Ses copines sont attablées à la terrasse d'un café. Elles sont deux, à prendre le soleil un verre de bière à la main. Elles lui ont gardé un siège, elle s'y assoit.

Leurs yeux sont rivés sur moi. Je m'ébroue, et prend place sur le rebord d'une chaise restée vide, autour de la table. Je les observe à mon tour. Elles se ressemblent. Même âge, la trentaine. Même dégaine, nonchalante. Je jette un coup d'oeil circulaire à la terrasse, que des femmes. « T'as vu ? Que des meufs ! La belle vie ! »

Ma voisine de droite esquisse un coup de coude amical dans ma direction, et poursuit, en me regardant : « Tu viens de chez les musclors ? Ils ont résolu le mystère de la vie ? »

Toutes rient. Puis leurs regards se croisent et elles redeviennent sérieuses. Ma camarade prend la parole : « C'est officiel, elle est bien partie. Elle a pris le bateau. Je viens d'aller vérifier directement auprès de la compagnie. »

Un soupir triste parcourt l'assemblée, elles regardent ma chaise restée inoccupée, et je me garde bien d'intervenir. « La Californie, la Silicon Valley, tout ça sonne tellement Vieux Monde ! »

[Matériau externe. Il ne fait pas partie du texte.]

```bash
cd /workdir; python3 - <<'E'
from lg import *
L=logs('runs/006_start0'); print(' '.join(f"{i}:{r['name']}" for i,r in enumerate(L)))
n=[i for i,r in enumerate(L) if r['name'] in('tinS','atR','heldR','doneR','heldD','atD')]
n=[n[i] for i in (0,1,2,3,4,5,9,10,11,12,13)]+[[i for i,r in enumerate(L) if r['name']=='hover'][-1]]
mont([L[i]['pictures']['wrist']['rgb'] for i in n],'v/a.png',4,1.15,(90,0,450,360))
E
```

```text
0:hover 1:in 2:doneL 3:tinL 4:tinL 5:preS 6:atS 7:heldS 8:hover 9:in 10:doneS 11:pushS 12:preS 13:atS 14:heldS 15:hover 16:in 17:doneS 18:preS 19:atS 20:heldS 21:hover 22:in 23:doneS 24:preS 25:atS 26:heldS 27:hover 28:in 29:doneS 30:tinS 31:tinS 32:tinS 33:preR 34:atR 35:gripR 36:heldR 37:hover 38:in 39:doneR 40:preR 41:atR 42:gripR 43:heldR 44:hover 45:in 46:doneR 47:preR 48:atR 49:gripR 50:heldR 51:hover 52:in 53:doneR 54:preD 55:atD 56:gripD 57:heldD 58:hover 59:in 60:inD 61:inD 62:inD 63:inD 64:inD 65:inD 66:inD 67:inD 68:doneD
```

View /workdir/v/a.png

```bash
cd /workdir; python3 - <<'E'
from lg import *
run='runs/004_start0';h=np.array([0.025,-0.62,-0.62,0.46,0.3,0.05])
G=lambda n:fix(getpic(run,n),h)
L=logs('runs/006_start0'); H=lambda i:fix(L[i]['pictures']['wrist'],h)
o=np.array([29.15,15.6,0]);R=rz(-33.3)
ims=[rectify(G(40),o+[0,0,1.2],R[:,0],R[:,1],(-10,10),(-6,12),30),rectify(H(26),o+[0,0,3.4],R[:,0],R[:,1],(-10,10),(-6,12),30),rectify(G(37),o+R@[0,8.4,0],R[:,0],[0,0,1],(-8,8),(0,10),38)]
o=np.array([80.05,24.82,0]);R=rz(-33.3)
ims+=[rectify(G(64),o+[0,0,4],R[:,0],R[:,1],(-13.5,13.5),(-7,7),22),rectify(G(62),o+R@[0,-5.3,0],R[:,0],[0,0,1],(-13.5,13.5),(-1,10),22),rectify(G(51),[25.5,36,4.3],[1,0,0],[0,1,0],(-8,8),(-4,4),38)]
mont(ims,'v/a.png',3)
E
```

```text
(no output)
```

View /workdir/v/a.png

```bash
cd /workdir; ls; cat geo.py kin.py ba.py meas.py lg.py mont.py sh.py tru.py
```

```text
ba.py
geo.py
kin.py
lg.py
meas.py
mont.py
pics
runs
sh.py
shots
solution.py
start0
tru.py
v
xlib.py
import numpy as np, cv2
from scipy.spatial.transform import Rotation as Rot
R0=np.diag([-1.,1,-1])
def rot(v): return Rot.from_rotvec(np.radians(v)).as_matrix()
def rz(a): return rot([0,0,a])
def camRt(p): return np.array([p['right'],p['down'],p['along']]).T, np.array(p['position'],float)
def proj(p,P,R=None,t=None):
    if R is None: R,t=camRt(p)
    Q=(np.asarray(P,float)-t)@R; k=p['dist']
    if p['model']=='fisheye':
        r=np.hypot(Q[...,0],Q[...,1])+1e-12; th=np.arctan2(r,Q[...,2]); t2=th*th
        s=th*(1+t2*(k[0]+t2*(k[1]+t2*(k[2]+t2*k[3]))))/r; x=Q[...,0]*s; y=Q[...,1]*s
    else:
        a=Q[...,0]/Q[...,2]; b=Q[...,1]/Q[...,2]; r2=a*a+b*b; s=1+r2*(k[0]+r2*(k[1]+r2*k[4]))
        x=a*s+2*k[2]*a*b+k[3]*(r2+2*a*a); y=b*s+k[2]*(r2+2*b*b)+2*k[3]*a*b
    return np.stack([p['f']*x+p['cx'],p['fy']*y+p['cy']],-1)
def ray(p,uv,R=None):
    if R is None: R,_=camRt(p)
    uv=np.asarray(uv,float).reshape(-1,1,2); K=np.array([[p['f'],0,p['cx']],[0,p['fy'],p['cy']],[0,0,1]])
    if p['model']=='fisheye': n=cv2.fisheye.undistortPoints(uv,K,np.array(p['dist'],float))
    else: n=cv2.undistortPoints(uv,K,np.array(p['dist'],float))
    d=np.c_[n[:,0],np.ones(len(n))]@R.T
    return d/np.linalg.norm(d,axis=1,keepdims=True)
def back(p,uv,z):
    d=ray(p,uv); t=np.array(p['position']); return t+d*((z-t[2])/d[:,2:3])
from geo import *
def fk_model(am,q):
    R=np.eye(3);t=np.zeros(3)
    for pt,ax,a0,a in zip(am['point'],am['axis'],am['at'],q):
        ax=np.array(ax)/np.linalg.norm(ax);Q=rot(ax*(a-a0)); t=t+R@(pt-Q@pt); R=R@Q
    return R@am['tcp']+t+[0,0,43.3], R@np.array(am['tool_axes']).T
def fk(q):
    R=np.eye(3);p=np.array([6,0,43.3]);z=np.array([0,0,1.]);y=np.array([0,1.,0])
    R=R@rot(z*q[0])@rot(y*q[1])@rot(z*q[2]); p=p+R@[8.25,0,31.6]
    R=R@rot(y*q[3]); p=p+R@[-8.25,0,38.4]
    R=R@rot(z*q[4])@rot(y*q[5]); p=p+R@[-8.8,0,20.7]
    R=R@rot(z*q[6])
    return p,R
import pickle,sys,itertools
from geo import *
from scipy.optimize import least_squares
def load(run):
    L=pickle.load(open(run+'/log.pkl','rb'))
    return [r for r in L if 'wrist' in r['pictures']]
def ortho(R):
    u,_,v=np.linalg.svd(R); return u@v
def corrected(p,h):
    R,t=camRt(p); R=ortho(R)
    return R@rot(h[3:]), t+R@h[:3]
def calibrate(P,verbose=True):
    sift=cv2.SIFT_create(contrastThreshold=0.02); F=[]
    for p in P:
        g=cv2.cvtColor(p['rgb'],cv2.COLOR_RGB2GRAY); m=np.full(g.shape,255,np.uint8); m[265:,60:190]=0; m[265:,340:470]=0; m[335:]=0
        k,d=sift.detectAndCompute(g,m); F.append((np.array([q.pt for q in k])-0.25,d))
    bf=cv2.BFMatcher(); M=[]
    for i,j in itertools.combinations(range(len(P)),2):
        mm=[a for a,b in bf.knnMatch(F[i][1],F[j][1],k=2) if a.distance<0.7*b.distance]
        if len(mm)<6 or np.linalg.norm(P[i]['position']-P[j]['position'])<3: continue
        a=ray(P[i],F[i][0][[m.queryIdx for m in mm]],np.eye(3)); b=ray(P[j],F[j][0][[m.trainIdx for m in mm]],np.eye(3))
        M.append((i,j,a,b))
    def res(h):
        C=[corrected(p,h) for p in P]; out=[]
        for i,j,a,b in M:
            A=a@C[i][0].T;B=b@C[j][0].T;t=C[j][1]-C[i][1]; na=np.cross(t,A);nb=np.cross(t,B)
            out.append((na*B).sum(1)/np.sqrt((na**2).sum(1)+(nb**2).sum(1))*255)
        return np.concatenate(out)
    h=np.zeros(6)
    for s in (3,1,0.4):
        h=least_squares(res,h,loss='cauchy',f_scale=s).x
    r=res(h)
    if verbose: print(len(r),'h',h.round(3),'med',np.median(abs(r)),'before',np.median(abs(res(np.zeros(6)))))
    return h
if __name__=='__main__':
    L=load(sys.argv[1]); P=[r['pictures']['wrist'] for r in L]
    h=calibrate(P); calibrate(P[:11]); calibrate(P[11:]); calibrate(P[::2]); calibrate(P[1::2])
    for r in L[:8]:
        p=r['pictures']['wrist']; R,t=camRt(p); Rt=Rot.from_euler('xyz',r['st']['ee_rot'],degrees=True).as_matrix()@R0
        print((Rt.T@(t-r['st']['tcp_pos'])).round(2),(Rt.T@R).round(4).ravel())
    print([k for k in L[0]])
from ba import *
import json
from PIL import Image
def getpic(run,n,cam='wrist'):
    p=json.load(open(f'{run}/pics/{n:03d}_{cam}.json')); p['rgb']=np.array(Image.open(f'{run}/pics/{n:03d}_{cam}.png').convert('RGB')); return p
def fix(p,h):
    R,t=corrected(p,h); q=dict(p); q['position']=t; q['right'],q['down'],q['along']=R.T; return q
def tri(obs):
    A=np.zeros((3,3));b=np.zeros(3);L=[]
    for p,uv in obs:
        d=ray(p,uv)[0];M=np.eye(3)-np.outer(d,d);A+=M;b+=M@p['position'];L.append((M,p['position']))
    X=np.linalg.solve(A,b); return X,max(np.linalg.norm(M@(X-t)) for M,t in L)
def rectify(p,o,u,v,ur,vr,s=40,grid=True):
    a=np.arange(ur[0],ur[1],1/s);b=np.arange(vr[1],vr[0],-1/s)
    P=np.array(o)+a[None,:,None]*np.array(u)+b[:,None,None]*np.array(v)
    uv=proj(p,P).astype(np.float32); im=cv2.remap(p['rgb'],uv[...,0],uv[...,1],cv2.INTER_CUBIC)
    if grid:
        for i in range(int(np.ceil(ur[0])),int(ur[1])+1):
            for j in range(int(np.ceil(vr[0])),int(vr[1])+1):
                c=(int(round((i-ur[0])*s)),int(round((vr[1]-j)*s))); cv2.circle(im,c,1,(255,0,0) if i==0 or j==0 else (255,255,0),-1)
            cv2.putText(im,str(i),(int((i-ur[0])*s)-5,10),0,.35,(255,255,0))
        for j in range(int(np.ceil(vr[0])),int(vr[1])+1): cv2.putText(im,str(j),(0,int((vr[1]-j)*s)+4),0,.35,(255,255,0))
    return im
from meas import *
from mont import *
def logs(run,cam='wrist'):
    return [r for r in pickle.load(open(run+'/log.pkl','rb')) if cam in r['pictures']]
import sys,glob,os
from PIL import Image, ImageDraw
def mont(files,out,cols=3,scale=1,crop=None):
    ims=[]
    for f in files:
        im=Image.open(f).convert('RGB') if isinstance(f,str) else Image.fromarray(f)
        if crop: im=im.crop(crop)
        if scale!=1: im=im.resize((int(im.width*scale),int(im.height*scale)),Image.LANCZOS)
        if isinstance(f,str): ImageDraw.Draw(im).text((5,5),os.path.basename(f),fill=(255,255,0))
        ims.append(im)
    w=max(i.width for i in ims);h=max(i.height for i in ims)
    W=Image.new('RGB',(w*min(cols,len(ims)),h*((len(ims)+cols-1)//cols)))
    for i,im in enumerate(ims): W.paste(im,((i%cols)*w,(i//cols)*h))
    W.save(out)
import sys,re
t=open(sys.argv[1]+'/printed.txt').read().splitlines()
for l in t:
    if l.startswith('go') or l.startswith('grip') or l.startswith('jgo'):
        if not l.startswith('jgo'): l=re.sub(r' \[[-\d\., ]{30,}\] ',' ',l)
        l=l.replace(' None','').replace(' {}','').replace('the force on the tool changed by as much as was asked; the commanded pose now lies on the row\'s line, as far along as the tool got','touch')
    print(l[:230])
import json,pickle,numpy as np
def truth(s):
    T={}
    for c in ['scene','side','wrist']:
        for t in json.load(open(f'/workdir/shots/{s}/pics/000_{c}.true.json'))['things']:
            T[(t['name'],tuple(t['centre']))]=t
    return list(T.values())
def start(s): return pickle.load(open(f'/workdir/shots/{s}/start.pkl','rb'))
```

Ma voisine de gauche semble plus compréhensive : « En même temps c'est vrai que des fois on s'ennuie par ici. On fait nos heures pour la communauté, on dessine, on écrit, on jardine, on organise la vie collective. On tourne quand même franchement en rond.

— Mais de là à aller jouer avec les savants fou du clonage et de l'immortalité, sans moi ! On va vers la fin de l'humanité, je comprend bien que ça puisse titiller certains, mais les expériences qu'ils doivent mener là- bas, nourris au désespoir, ça me terrifie !

— Qu'en penses-tu poulette ? »

Elles me regardent toutes. J'en pense que toute cette aventure m'a assoiffée. Je désigne du bec un de leurs verres. Ma voisine de gauche me tend sa bière en riant. Tandis que je bois, j'entends « Quelle drôle de poule », et je sens une main qui cherche à caresser mon plumage roux étincelant.

Ah non, je ne veux plus être la poulette de qui que ce soit ! Je décide de les quitter. Leur monde court à sa perte, il ne faut pas que je m'attache !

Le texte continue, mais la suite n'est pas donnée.